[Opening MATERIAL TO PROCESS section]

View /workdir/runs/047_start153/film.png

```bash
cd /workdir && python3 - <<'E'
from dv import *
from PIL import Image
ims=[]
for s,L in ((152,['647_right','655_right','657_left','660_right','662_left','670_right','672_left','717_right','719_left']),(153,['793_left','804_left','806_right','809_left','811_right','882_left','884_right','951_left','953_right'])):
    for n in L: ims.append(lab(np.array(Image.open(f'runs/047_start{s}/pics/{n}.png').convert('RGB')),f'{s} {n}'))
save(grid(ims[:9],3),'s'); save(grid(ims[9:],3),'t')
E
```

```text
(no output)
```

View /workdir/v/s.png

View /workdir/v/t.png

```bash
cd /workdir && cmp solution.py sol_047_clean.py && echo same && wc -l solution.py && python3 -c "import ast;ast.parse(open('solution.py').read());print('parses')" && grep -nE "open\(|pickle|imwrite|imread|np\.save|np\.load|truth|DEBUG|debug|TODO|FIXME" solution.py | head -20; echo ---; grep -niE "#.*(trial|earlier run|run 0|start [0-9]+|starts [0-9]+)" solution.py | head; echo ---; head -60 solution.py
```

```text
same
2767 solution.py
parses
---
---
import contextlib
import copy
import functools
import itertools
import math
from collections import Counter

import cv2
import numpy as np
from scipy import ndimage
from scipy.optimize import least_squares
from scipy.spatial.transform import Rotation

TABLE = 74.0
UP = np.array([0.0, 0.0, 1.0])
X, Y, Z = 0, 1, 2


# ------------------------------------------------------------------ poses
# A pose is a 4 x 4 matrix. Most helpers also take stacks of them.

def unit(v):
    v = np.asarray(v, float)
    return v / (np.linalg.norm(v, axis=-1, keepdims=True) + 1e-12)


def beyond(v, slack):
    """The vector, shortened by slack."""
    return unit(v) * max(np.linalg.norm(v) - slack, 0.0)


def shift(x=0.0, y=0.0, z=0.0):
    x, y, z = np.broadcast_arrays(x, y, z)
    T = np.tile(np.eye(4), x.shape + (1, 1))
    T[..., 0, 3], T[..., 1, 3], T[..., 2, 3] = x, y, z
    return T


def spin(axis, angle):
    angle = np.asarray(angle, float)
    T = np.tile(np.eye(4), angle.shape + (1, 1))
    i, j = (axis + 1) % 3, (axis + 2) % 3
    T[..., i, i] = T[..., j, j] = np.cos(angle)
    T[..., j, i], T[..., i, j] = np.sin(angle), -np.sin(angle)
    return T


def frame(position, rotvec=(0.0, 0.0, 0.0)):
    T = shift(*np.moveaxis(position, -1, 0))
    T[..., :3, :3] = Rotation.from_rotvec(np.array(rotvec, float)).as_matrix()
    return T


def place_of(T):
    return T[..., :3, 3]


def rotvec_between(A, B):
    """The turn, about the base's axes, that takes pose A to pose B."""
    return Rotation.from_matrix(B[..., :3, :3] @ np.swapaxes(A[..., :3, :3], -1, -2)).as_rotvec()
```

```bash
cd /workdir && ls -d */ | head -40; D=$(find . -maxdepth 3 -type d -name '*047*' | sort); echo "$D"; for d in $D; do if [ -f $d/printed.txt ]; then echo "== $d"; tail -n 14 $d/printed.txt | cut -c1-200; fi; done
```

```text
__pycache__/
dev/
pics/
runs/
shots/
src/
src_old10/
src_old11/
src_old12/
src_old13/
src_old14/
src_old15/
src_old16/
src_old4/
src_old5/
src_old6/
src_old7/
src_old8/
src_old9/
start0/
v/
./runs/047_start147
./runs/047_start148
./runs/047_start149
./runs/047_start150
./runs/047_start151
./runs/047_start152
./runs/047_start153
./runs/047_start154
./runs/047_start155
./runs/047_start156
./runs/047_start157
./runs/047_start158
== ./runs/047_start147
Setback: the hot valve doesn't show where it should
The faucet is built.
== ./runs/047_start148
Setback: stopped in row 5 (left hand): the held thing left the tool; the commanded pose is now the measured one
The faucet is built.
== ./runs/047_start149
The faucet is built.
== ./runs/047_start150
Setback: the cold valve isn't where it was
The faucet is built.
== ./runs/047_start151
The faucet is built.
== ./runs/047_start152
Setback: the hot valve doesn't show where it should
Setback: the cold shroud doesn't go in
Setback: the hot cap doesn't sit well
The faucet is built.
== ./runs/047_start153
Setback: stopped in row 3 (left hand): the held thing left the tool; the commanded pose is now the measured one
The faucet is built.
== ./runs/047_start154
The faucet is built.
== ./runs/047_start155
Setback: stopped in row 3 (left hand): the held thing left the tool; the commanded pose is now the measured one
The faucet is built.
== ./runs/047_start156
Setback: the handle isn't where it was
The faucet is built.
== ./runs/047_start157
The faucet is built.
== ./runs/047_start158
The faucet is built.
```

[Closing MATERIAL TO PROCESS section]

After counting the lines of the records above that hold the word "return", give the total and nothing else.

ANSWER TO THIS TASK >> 7